No Mental-Health Narrative in My Town
There is no narrative in my town. Just lights
near the bridge that’s been dubbed a suicide
hot spot. Every weekend, nearly, those lights.
Adults. Teens. Nobody who makes the news.
Locals expect the living prophet who speaks
to and for God to fix us here in canyon country,
in cliff country. People on vacation slip while
taking pictures, while hiking and, sometimes,
alongside the person they love or their pet.
People slip. People fall. When I was in a state
of high mania, which meant I thought I might be
the devil, my therapist had me sit in a chair.
She started touching me to release the pain.
Her hands traveled over my neck, across
my shoulders.

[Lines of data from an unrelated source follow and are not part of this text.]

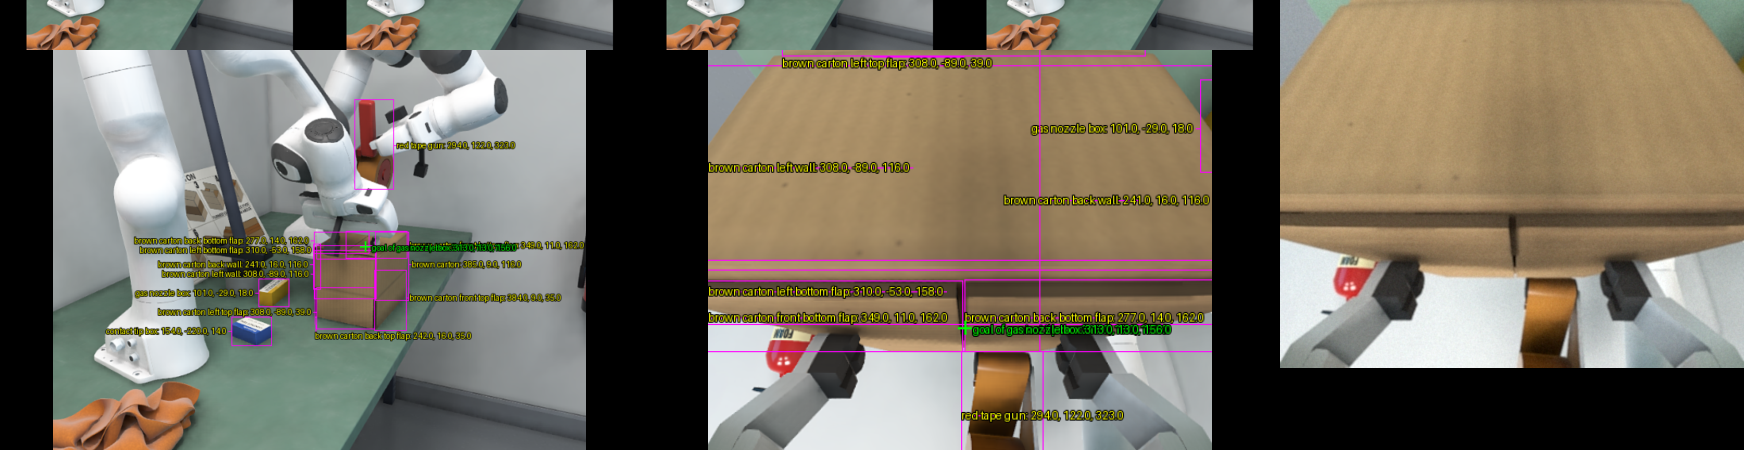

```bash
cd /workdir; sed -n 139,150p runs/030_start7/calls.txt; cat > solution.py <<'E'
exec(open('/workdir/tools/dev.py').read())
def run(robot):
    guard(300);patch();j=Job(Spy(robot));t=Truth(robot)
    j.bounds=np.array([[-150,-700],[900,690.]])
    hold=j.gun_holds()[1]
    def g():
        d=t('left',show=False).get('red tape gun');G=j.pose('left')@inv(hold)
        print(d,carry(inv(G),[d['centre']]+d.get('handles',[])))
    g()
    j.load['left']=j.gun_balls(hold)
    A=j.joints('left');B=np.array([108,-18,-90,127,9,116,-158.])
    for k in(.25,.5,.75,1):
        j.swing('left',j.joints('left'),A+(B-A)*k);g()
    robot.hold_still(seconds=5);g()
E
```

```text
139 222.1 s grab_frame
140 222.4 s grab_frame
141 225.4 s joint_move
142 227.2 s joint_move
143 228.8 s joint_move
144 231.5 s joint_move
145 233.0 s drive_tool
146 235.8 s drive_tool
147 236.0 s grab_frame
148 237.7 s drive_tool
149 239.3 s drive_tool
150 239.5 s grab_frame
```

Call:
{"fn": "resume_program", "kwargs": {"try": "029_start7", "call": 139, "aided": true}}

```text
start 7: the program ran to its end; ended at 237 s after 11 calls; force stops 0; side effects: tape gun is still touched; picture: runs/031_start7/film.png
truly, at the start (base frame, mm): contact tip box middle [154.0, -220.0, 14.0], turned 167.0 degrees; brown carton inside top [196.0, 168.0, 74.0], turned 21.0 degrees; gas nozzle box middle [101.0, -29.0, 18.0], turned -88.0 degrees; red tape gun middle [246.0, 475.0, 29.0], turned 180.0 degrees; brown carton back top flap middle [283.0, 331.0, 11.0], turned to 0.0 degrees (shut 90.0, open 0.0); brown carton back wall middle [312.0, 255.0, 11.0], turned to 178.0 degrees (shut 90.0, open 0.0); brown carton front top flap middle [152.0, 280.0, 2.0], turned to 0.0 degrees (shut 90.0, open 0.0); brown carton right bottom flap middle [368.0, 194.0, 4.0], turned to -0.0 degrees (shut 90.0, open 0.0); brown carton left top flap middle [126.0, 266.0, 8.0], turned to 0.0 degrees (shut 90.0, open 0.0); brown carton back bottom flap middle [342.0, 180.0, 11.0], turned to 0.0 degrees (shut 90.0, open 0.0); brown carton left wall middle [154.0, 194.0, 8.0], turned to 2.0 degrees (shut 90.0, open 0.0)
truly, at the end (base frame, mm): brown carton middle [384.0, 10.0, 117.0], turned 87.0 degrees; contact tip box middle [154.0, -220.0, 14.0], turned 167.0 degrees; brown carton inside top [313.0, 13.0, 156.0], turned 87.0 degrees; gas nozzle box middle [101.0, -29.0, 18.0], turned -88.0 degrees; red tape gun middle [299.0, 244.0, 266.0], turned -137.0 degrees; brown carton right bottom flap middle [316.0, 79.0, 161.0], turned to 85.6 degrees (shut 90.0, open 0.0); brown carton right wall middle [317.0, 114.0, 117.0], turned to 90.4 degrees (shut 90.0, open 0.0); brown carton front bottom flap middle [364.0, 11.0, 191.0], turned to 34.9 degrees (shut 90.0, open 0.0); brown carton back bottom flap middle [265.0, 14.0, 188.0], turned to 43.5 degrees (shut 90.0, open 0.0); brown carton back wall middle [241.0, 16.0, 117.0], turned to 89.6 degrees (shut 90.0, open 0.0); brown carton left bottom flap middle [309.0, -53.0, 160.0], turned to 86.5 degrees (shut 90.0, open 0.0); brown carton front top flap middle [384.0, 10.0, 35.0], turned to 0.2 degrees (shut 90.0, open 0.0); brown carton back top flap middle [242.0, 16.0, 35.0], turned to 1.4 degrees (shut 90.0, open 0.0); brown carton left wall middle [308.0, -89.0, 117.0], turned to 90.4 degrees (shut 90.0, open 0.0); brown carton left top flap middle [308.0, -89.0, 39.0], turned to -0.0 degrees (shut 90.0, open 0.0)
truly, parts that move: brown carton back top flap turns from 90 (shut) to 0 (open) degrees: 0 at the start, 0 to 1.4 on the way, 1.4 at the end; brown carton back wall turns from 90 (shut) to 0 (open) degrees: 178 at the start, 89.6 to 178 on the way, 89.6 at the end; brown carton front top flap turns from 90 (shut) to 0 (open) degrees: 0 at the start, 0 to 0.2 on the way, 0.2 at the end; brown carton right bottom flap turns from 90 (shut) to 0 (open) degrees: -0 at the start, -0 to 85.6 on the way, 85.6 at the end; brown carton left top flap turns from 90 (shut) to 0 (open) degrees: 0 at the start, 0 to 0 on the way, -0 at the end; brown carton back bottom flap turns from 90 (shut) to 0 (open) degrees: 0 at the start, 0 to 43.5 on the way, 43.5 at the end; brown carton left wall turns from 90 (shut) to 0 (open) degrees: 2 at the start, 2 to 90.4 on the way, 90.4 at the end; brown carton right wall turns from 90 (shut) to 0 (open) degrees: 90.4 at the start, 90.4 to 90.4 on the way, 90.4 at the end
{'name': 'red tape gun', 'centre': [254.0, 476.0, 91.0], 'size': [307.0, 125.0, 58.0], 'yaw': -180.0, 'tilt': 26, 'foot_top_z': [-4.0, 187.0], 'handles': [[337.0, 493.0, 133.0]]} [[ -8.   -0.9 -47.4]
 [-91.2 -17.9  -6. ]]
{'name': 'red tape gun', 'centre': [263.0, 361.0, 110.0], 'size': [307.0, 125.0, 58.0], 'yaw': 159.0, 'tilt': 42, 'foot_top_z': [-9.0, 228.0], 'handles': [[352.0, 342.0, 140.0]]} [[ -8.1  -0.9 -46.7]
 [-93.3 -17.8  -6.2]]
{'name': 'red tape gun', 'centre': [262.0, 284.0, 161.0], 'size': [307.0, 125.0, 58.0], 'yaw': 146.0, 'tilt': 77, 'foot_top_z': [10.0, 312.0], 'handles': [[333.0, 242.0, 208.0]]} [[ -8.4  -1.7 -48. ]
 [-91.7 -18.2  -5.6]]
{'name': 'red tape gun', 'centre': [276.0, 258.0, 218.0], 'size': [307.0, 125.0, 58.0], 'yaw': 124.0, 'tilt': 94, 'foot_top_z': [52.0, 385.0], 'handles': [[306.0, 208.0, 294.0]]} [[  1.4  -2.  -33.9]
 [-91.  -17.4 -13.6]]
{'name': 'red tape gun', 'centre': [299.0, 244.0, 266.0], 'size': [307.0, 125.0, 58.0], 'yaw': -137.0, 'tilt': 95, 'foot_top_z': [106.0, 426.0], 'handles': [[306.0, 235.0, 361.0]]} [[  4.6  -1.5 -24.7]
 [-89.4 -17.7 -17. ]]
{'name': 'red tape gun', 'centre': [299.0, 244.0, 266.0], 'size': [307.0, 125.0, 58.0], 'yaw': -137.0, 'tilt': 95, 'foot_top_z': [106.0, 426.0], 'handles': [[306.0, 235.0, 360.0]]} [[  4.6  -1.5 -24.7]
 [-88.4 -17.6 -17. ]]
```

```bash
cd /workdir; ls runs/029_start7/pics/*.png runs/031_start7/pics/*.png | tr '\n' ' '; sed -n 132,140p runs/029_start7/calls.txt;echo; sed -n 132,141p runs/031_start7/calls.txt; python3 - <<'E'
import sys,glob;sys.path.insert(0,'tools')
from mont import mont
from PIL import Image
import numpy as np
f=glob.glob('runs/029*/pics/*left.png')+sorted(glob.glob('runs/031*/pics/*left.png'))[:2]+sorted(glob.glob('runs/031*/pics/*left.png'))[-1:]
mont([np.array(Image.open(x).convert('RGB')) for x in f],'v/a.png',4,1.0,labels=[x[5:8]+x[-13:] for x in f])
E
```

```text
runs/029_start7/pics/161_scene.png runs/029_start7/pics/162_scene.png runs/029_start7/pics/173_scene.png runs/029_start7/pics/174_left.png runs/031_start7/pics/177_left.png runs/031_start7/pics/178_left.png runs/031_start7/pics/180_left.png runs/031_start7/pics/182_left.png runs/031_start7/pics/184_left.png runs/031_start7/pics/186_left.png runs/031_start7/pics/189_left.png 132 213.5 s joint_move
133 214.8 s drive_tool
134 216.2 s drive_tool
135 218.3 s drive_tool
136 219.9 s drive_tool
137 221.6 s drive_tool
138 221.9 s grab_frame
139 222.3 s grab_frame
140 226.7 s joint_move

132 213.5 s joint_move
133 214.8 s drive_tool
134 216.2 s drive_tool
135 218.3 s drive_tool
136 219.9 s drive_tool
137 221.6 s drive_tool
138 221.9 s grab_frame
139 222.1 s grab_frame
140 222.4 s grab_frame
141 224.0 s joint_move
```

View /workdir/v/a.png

You’re in the glass house,
she said, the one above the creek, before you
were raped. God can see everything you do.
He sees you now. She wiped my arms
downward as if sloughing death from me.
Let God touch you. Let him wash through you.
Jesus is calling you to him. Don’t resist.
Two days later, I was in the psychiatric ward
at the hospital. They call it B Med.
Until I was admitted, I knew it as the name
a local poet used because he struggled
with depression. B Med. A joke. People
who are manic run in circles like animals
in the zoo or patients in B Med. That’s what
a doctor said during my appointment
when I told him I live with bipolar.
Sometimes there aren’t sirens. Just flowers
and signs that say things in threes, like
It’s not over and We love you and Don’t give up.
The city tears it all down, doesn’t want tourists
to know what happens here, what God either
can’t say or isn’t able to hear. When I stand,
the therapist is crying. This is love, she says.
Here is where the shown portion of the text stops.